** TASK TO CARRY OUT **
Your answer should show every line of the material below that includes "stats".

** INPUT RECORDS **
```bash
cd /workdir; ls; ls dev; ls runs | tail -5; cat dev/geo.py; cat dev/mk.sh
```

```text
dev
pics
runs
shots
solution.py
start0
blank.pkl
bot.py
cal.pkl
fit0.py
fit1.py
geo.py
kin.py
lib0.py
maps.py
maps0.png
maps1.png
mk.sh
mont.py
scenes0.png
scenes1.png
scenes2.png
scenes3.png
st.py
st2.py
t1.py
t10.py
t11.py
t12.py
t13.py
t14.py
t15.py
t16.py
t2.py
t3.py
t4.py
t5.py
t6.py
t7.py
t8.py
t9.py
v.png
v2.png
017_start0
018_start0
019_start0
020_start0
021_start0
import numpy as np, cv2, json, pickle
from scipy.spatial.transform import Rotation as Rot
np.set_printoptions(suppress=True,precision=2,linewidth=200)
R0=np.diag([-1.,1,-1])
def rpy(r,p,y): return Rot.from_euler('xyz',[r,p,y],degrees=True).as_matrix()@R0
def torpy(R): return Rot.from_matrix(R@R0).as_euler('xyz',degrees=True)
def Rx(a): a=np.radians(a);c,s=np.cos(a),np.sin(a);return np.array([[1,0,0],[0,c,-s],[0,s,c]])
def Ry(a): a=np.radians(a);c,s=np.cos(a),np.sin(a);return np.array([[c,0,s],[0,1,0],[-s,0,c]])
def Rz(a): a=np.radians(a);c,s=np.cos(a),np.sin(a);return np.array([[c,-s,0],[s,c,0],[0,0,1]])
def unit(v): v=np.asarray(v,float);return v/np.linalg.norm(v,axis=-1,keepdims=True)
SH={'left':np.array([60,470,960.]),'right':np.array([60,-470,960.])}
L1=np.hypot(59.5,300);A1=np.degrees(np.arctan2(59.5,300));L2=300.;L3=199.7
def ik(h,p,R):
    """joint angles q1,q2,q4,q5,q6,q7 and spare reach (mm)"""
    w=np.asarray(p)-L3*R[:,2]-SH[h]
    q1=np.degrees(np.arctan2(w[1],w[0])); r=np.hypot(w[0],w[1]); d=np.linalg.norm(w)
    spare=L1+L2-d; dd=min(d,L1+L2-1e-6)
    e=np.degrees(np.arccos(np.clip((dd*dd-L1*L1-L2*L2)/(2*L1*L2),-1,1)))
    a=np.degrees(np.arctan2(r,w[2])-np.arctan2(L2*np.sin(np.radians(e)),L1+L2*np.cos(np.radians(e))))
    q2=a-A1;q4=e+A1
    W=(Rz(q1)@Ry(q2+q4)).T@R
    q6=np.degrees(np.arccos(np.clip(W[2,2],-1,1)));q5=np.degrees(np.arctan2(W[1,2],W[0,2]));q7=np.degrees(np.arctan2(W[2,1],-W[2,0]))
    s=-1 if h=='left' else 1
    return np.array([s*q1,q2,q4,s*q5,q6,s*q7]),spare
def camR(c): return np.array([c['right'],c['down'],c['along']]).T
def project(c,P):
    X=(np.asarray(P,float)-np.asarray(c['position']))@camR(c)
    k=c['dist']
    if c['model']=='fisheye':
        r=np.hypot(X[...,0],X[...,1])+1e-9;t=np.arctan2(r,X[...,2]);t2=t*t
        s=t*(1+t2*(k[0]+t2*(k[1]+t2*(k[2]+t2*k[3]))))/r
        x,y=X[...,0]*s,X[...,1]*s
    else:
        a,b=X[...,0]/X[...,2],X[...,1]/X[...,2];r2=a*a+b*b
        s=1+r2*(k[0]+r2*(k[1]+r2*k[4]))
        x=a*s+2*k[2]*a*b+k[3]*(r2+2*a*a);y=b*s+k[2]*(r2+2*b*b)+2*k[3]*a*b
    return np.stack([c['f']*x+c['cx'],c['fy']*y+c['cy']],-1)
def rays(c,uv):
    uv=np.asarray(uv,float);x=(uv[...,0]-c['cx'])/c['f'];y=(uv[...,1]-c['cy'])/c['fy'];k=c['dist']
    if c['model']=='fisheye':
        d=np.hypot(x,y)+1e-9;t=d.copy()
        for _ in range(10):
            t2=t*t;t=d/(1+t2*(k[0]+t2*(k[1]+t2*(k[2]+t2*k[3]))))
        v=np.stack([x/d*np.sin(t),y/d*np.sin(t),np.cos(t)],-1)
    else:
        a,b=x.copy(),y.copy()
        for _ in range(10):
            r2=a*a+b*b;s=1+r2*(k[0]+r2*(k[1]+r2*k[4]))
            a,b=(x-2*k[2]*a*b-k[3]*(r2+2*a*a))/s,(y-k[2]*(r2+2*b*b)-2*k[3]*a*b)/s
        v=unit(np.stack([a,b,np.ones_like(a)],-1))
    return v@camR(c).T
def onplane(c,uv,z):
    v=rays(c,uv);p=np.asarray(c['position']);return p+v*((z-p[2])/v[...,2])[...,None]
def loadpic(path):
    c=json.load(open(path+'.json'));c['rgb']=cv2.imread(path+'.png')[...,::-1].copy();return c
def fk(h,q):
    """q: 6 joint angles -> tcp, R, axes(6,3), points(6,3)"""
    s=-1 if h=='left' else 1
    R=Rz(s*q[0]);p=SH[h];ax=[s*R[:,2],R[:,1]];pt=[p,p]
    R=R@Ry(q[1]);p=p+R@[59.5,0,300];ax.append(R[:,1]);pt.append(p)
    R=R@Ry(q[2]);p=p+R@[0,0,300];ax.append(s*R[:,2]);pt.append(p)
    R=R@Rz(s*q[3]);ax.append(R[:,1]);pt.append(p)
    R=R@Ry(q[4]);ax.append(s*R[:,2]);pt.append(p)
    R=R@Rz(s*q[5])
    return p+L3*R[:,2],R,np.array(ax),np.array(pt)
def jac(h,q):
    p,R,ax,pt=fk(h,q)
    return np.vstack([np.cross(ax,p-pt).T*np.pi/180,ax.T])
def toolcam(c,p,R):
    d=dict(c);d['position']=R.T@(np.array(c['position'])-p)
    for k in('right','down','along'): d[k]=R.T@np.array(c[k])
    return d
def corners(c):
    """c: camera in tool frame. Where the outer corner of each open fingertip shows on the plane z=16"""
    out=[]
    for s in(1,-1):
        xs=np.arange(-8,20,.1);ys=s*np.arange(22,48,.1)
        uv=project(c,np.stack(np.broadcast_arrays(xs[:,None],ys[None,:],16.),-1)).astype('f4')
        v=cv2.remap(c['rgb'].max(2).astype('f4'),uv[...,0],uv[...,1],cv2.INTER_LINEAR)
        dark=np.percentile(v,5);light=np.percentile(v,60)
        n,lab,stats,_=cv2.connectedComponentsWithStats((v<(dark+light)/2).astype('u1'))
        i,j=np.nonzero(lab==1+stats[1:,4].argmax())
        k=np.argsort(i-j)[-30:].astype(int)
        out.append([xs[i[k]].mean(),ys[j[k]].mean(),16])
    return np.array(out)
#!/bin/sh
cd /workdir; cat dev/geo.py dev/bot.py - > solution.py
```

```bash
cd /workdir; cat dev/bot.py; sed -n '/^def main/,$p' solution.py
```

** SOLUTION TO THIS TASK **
        n,lab,stats,_=cv2.connectedComponentsWithStats((v<(dark+light)/2).astype('u1'))
        i,j=np.nonzero(lab==1+stats[1:,4].argmax())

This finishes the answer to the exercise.